Wednesday, September 17, 2008
Charles S. Peirce
My interest in the pragmatist philosopher Charles S. Peirce, reawakened recently by reading Louis Menand's Metaphysical Club, drew me to Joseph Brent's fine 1993 biography of Peirce. While Brent gives a moving depiction of Peirce's tragic life and helped me better understand his ideas, I was struck by Brent's need to somehow explain Peirce's failure to understand the motives of others and poor judgment.
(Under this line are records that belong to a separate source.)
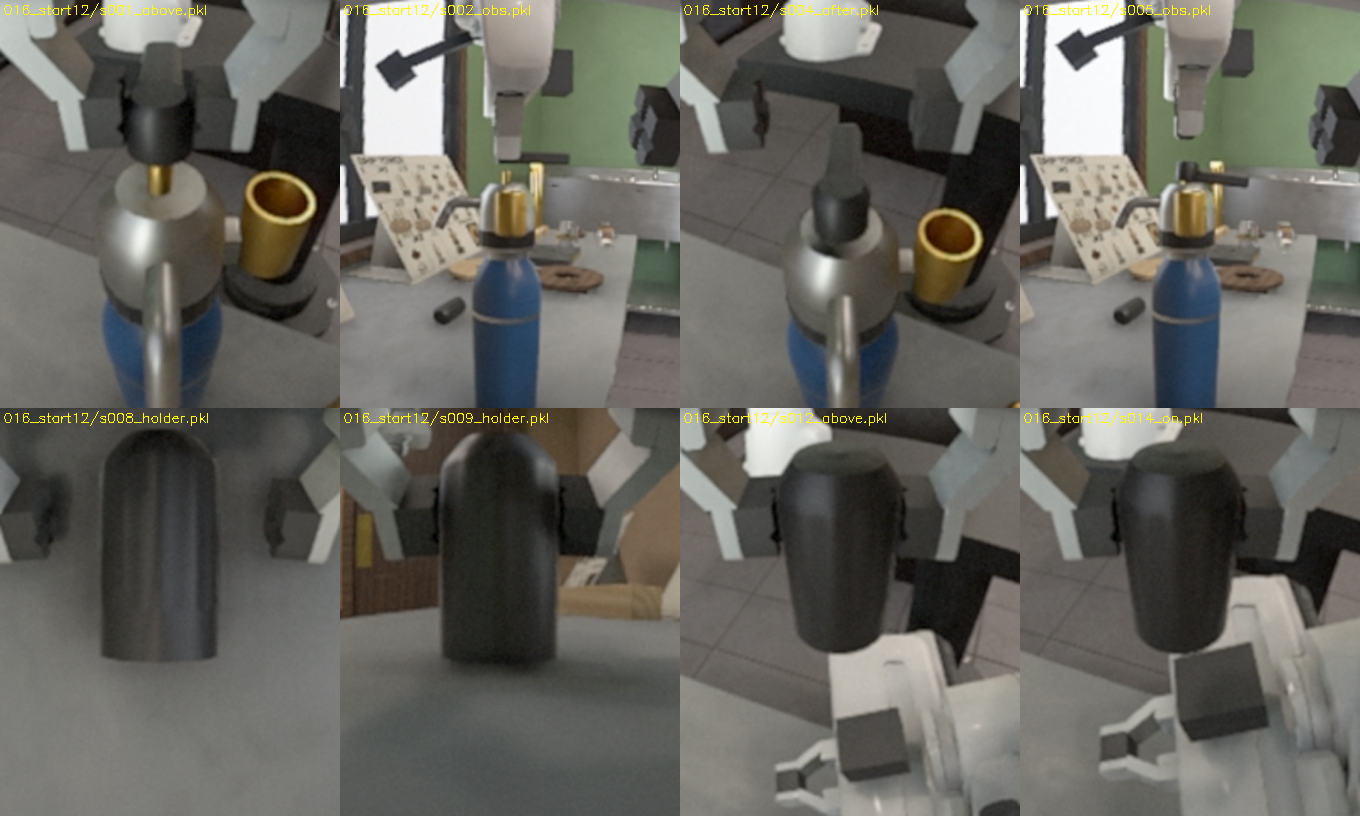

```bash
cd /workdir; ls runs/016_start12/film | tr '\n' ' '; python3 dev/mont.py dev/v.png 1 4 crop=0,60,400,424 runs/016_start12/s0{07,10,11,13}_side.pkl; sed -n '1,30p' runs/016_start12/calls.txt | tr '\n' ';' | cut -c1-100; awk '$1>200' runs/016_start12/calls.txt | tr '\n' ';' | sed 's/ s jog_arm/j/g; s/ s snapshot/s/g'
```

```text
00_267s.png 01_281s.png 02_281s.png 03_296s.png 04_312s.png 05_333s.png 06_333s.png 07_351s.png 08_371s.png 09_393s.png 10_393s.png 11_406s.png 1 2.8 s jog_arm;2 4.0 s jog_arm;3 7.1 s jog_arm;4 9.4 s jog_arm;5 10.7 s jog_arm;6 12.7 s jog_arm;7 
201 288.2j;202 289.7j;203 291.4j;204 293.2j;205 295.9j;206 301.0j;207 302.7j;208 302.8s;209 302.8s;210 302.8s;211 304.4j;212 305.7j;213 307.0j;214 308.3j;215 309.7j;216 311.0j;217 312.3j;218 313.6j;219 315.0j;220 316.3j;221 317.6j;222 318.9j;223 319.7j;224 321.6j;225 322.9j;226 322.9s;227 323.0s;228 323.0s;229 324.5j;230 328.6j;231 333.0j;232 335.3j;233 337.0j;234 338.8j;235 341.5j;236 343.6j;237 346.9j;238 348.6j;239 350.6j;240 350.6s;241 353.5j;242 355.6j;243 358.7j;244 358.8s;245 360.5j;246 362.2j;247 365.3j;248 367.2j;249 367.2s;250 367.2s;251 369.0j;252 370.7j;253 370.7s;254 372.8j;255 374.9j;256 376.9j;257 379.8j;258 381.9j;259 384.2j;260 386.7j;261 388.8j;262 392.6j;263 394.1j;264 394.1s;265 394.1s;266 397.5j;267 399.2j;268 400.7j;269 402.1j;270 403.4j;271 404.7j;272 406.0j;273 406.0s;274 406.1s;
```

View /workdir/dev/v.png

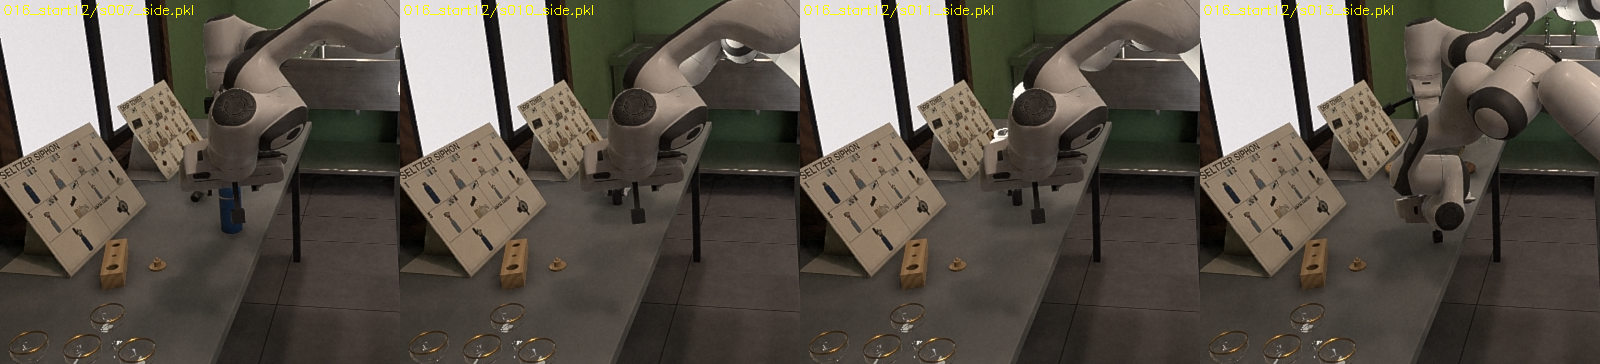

He implicates his left handedness, his trigeminal neuralgia and the narcotics and cocaine that he took for the pain, as well as the influence of his father, the mathematician Benjamin Peirce, who worked quite hard to train the young Charles to be a great man. Not quite satisfied with these influences, Brent turns to the notion of the Dandy, that is a person determined to live by his own rules, to make sense of his erratic behavior. While I didn't find any of these efforts very satisfying, I was quite surprised, when reading a 2000 biographical essay by Brent, to find that the scales had fallen from Brent's eyes and he finally realized that everything could be simply explained by the fact that Peirce suffered from Bipolar Disorder. All the symptoms were lined up like ducks in a row. How wonderful it is for us to have the DSM to help us understand difficult people. Then, of course, there are Peirce's ideas. I find them both quite challenging and resonant with my way of thinking about people.